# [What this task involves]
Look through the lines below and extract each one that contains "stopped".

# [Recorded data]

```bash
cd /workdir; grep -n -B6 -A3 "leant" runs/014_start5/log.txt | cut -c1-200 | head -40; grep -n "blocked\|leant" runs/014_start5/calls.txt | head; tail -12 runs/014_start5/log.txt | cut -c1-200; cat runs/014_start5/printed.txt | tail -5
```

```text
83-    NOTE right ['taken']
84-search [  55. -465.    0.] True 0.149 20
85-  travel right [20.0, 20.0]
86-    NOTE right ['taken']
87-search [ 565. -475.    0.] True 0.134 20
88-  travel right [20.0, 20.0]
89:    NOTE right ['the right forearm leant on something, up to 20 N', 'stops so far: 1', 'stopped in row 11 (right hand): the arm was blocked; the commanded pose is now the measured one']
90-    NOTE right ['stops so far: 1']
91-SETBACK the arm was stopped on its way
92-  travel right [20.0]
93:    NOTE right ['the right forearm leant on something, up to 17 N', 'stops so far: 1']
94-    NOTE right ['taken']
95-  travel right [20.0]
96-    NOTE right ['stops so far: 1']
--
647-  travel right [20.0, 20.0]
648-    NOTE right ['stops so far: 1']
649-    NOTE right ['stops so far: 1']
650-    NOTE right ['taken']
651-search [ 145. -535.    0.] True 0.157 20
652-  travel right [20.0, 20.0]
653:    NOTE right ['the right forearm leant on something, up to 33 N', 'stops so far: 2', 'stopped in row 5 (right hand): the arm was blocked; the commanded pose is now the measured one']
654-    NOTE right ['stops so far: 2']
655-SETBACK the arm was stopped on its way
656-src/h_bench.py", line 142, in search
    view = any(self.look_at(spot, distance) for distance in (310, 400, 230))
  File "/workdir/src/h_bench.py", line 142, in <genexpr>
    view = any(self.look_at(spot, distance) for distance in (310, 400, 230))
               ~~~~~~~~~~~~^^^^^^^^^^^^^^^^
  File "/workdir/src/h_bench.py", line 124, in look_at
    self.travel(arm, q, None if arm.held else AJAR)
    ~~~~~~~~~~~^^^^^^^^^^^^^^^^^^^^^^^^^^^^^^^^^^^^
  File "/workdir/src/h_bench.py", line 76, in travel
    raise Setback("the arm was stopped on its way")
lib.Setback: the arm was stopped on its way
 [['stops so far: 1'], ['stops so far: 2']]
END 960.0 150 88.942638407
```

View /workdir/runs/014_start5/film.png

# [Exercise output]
89:    NOTE right ['the right forearm leant on something, up to 20 N', 'stops so far: 1', 'stopped in row 11 (right hand): the arm was blocked; the commanded pose is now the measured one']
91-SETBACK the arm was stopped on its way
653:    NOTE right ['the right forearm leant on something, up to 33 N', 'stops so far: 2', 'stopped in row 5 (right hand): the arm was blocked; the commanded pose is now the measured one']
655-SETBACK the arm was stopped on its way
    raise Setback("the arm was stopped on its way")
lib.Setback: the arm was stopped on its way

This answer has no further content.